Dan is a minimalist, and he and Eva had just moved out of their apartment and gone on the road, where they'll be couch surfing to Colorado and eventually California. He'd asked me a couple months ago if I'd be interested in taking some of his old computer equipment which he no longer had any use for. You know me. "Sure," I'd said. I was especially excited about his OLPC international kids' laptop, whose rugged design, long battery life, flexible networking, and sun-readable LCD had impressed me when I'd first heard about it. Dan had lots of other goodies besides that: a pile of keyboards, a tower PC with a Core-2 Duo processor, a first-generation Amazon Kindle (full of reading material), a first-generation Apple iPod, a Core-2-Duo-based Thinkpad T61, a Star4 Starling Netbook, a first-generation Mac Mini, a Netgear WNDR4300 WiFi router (yes, it works with DD-WRT), esoteric music hardware, a Garmin GPS, various thumb drives and SD cards, and a toilet seat designed to fit on a five gallon bucket (for a trip to Burning Man that never happened; Dan knows I'm into alternative toilet hardware). There were also random other things; ratty headphone, high-end earbuds, a cheap 256 megabyte MP3 player full of English lessons in files with names in Chinese characters (that was probably Eva's), and a travel toothbrush with a built-in UV sterilization case. It was a good thing Gretchen wasn't around to see my hoarding affliction so gratuitously satisfied.

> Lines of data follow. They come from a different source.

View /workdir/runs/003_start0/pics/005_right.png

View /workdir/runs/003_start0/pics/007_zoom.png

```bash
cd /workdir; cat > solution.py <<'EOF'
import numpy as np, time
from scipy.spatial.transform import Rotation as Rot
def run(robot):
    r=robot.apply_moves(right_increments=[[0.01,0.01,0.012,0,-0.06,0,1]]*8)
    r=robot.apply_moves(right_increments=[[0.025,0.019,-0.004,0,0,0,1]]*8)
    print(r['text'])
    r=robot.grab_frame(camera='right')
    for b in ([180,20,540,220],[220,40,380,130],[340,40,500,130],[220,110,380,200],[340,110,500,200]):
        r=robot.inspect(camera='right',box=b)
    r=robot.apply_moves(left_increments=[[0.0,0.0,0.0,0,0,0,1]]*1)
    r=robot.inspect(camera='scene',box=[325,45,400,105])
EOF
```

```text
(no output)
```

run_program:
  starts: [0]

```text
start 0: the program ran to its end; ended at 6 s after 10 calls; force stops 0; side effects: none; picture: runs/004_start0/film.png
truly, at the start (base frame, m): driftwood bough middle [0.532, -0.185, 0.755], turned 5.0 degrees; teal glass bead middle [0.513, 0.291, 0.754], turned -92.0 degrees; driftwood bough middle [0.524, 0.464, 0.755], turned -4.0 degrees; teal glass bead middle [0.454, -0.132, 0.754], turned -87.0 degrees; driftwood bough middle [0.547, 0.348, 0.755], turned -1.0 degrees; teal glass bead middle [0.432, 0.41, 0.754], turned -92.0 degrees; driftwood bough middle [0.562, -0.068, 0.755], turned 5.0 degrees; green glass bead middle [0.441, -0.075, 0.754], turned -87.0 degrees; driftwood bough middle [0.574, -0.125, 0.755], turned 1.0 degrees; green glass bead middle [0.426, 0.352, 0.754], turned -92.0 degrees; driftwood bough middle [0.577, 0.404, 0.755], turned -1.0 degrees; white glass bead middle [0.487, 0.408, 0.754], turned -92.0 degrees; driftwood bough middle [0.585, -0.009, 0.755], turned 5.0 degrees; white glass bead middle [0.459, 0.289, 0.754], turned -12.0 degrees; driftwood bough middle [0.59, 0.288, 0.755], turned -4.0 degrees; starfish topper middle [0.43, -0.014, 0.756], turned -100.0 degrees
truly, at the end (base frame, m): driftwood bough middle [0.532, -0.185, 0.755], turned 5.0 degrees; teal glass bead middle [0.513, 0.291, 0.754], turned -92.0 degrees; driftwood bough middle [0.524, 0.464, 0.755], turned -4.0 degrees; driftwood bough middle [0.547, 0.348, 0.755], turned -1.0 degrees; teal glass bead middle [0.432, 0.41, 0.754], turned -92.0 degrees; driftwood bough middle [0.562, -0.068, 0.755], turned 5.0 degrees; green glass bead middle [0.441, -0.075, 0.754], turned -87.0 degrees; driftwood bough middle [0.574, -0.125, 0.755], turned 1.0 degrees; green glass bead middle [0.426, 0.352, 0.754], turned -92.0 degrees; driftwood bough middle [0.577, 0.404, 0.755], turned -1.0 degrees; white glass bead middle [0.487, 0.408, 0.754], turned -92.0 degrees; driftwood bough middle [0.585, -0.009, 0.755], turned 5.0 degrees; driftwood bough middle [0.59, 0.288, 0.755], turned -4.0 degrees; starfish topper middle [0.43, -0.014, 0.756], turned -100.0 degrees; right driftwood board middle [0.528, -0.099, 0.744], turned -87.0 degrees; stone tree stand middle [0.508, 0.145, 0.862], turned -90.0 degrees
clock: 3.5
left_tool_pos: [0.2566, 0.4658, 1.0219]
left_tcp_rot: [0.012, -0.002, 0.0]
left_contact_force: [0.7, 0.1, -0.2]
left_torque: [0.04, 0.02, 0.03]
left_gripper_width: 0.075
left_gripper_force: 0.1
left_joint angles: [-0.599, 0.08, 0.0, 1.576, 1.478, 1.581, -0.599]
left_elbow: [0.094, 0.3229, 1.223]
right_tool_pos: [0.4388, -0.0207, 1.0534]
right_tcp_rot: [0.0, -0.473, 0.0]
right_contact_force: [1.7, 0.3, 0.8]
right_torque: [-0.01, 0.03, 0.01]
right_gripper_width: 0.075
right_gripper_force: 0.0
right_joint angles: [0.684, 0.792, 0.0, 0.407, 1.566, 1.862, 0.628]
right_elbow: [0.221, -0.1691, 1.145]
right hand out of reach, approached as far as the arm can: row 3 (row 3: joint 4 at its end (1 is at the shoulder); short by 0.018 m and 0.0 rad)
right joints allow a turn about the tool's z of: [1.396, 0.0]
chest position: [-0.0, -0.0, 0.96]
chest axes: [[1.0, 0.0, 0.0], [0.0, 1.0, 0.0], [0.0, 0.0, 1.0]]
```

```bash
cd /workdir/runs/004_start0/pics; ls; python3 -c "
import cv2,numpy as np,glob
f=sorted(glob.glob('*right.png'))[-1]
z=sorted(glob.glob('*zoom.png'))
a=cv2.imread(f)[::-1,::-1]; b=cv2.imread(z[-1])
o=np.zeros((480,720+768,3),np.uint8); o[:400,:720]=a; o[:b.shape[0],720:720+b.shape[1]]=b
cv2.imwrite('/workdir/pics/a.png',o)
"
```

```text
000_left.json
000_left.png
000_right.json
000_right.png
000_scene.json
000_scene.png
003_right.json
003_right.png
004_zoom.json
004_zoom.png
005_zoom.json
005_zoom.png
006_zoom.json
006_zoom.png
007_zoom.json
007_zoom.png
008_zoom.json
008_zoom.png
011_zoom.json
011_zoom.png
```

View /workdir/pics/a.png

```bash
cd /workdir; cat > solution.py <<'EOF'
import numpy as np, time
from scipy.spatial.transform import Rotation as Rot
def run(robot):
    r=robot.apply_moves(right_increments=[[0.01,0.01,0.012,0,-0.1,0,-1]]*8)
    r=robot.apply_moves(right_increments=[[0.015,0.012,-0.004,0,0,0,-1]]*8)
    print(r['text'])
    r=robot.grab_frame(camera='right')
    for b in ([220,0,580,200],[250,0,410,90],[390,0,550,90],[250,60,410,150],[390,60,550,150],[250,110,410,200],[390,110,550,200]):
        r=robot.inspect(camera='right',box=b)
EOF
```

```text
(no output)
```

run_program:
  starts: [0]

I gave Dan and Eva a tour of the first and second floor (we stayed out of the basement, where Andrea was still holed up). The grand reveal, of course, was my laboratory, which reliably blows everyone's mind. When Dan pointed out my urinal, Eva freaked out a bit, suggesting she's not as hip to my experimental DIY lifestyle as nearly everyone else who comes through. She also seemed terrified (or at least, she performed terror) when I fired up my old boiler igniter coil to produce a makeshift Jacob's Ladder. [REDACTED] Eva did, however, seem to like my weirder paintings significantly more than others who have toured the laboratory have seemed to like them.
Dan and Eva were in a bit of a hurry to get going, so they were only around for about a half hour and never got to see the greenhouse and brownhouse or, say, go for a walk in the forest.
By the time they'd left, it had begun to rain. Any plans I might've had to continue my deck foundation project would have to wait. I took that nap down in the greenhouse, which was made all the more special by the patter of raindrops on its metal roof. Gretchen doesn't like that sound, but it has nothing but good associations for me. I grew up in a house with a metal roof in one of the most arid places in the East, and the only times I was allowed to bathe with hot water in a bathtub was after a cistern-filling rain.